– Ну, полно, Миша, какие шестьдесят тысяч? Дай Бог и одну, – остановил его Муравьев. – Иван Иванович, у вас чай простыл, хотите горячего?
Эти простые слова вернули всех к действительности.
– Так вот-с, господа, как: у вас все готово, ну, а у нас еще нет, – проговорил Горбачевский с недоверчивой усмешкой на своем широком, скуластом упрямом и умном лице. – Мы потихоньку да полегоньку. Объяснить солдатам выгоды переворота – дело трудное.
– Да разве вы им объясняете?
– А то как же-с? Мы полагаем, что не надобно от них скрывать ничего.
– Наш способ иной, – возразил Бестужев: – солдаты должны быть орудиями и произвести переворот, но не должны знать ничего. Можно ли с ними говорить о политике? Вы сами знаете, что за люди русские солдаты…
– Знаем, что люди как люди, все от ребра Адамова, – перестал вдруг усмехаться Горбачевский. – Мы ведь и сами не белая косточка, в большие господа не лезем. У нас демокрация не на словах, а на деле. Равенство, так равенство. С народом все можно, без народа ничего нельзя – вот наше правило, – заключил он с вызовом.
Сын бедного священника, внук казака-запорожца, он имел право, казалось ему, говорить так.
Когда кончил, наступило молчание, и вдруг почувствовали все черту, разделяющую два Тайных Общества: в одном – люди знатные, чиновные, богатые, большею частью гвардейцы, генералы и командиры полков; в другом – бедняки, без роду, без племени, армейские поручики и прапорщики; там – белая, здесь – черная кость.
Петр Иванович Борисов все время молчал, сидя в уголку, потупившись и покуривая трубочку. Весь был серенький, как бы полинялый, стершийся, выцветший, такой незаметный, что надо было вглядеться, чтобы увидеть худенькое личико, все в мелких морщинках не по возрасту, большие голубые, немного навыкате, глаза, не то что грустные, а тихие; белокурые жидкие волосы, узкие плечи, впалую грудь. Он часто покашливал сухим чахоточным кашлем и закрывал при этом рот ладонью застенчиво.
Когда наступило молчание, вдруг поднял глаза, улыбнулся, хотел что-то сказать, но покраснел, поперхнулся, закашлялся и ничего не сказал.
– Вы, господа, кажется, друг друга не понимаете, – вступился Муравьев.

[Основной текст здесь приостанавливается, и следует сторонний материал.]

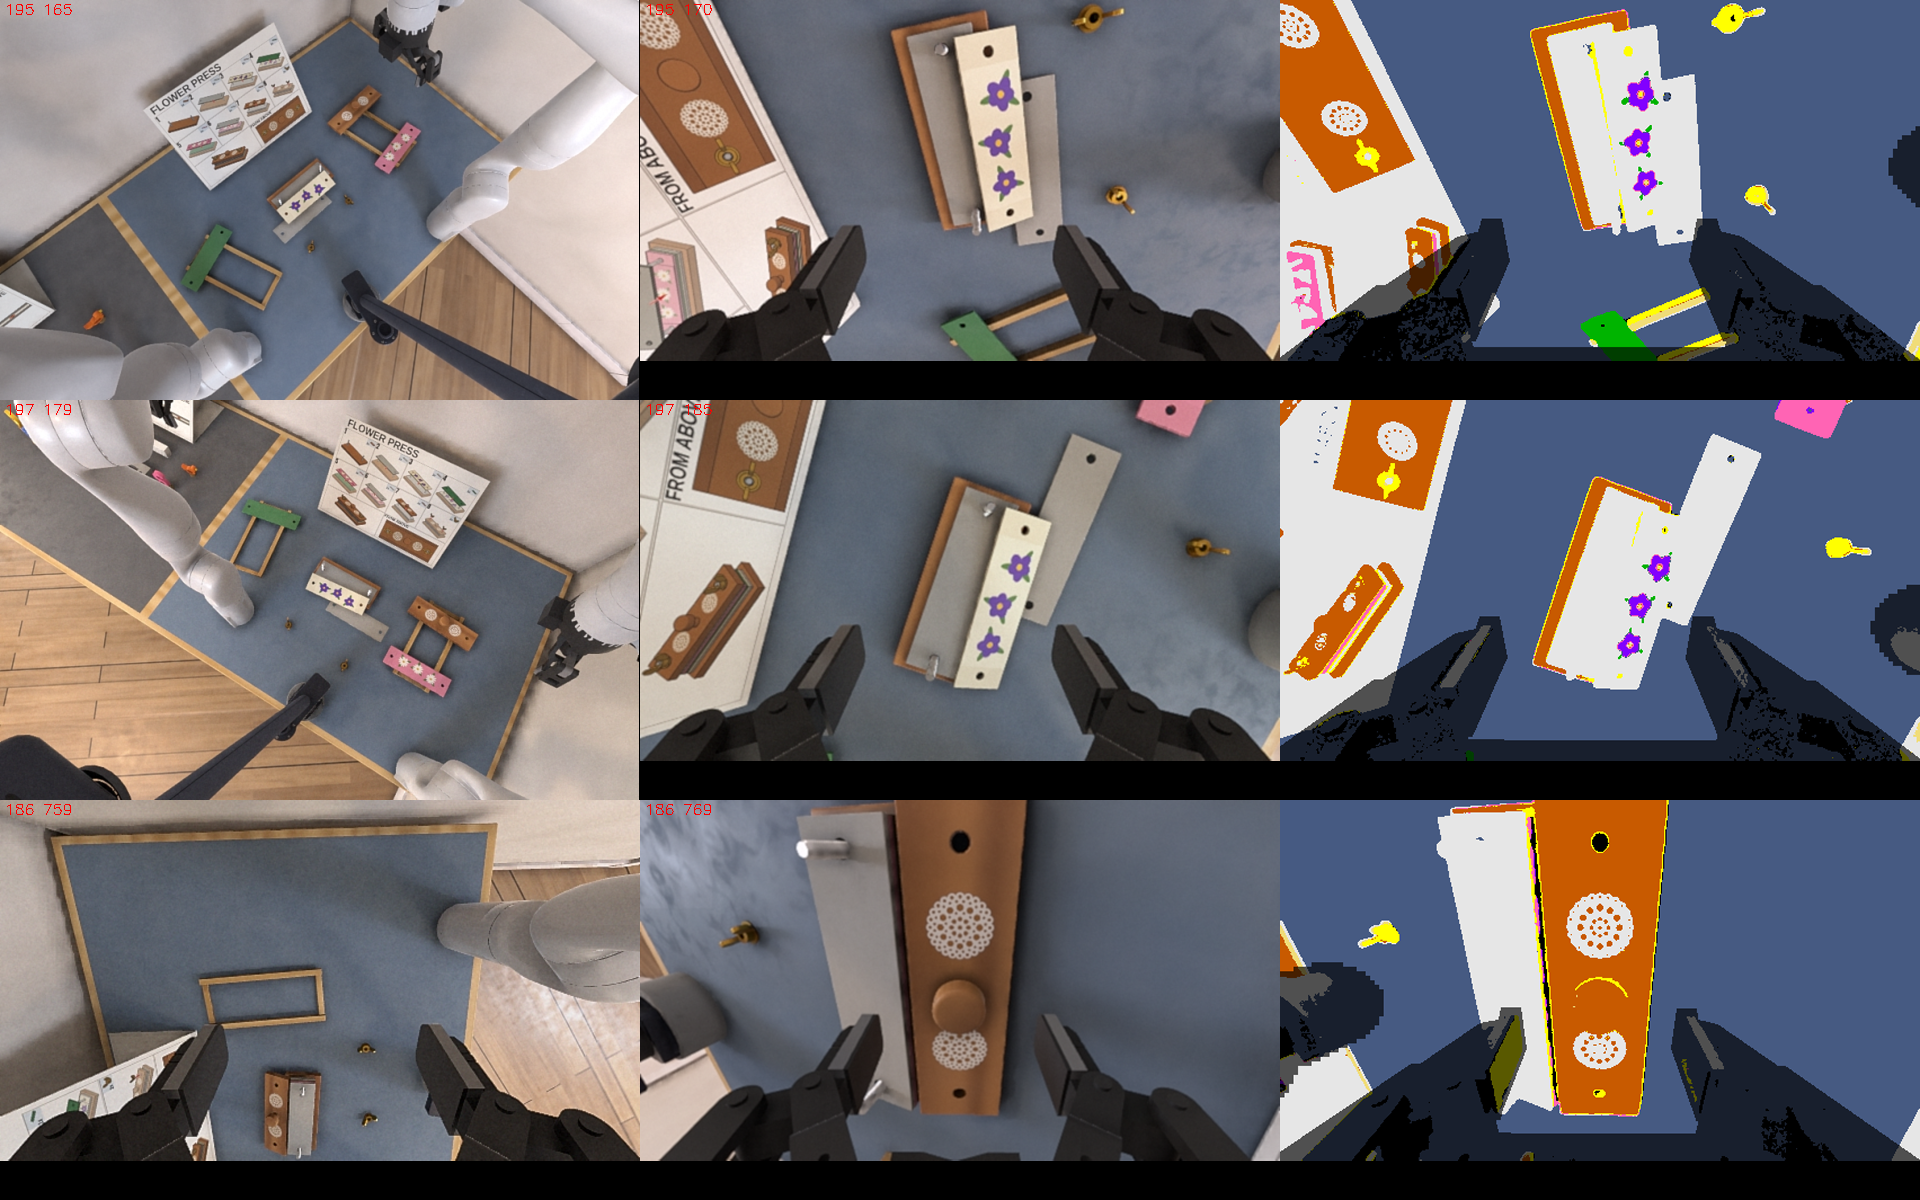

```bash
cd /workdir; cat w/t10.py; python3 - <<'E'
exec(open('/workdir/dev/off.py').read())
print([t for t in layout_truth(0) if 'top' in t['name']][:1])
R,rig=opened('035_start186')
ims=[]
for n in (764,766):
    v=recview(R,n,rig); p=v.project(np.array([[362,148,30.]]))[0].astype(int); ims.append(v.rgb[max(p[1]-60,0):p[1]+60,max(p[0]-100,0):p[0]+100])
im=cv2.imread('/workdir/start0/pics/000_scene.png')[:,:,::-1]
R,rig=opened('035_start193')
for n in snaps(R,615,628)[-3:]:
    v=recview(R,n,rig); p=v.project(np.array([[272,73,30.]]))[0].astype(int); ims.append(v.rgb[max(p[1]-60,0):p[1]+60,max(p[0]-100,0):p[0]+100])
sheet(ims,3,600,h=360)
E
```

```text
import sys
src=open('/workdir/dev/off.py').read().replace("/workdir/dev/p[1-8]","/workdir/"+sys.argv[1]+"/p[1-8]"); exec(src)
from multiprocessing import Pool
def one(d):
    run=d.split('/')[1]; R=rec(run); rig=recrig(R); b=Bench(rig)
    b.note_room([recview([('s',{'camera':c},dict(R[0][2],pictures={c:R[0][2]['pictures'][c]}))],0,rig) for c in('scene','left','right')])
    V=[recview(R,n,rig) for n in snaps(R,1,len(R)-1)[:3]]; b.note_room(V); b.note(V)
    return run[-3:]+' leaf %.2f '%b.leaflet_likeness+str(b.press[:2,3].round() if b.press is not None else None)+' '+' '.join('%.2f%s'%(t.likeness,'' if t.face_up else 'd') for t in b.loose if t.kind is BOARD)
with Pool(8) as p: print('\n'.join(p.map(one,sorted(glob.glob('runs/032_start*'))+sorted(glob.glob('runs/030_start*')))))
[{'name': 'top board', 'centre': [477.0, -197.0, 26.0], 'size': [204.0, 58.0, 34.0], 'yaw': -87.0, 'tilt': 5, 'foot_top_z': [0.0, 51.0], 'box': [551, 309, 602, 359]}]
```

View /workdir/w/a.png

Голицыну, как это часто бывает, когда слишком много ждут от человека, лицо Муравьева показалось менее значительным, чем он ожидал. Лет тридцати, но по виду моложе. Черты женственно-тонкие и неправильные: глаза слишком широко расставлены; длинный, заостренный, как будто книзу оттянутый, нос, до смешного маленький, как будто детский, рот; слишком полные, пухлые, тоже словно детские, щеки; густые, пушистые, темно-русые волосы, по военной моде зачесанные с затылка на виски, как после бани взъерошенные. Все лицо здоровое, гладкое, белое, круглое, как яичко – ни одной морщинки, ни одной черты страданья. Только вглядываясь пристальней, заметил Голицын что-то болезненное в противоречии между улыбкою губ и скорбным взором никогда не улыбающихся глаз; а также в верхней губе, немного выдающейся над нижнею, – что-то жалкое, как у маленьких детей, готовых расплакаться.
Странное подобие пришло ему в голову: если бы можно было увидеть на снегу, в лютый мороз, ветку с весенними листьями, то в ней было бы то беззащитное и обреченное, что в этом лице.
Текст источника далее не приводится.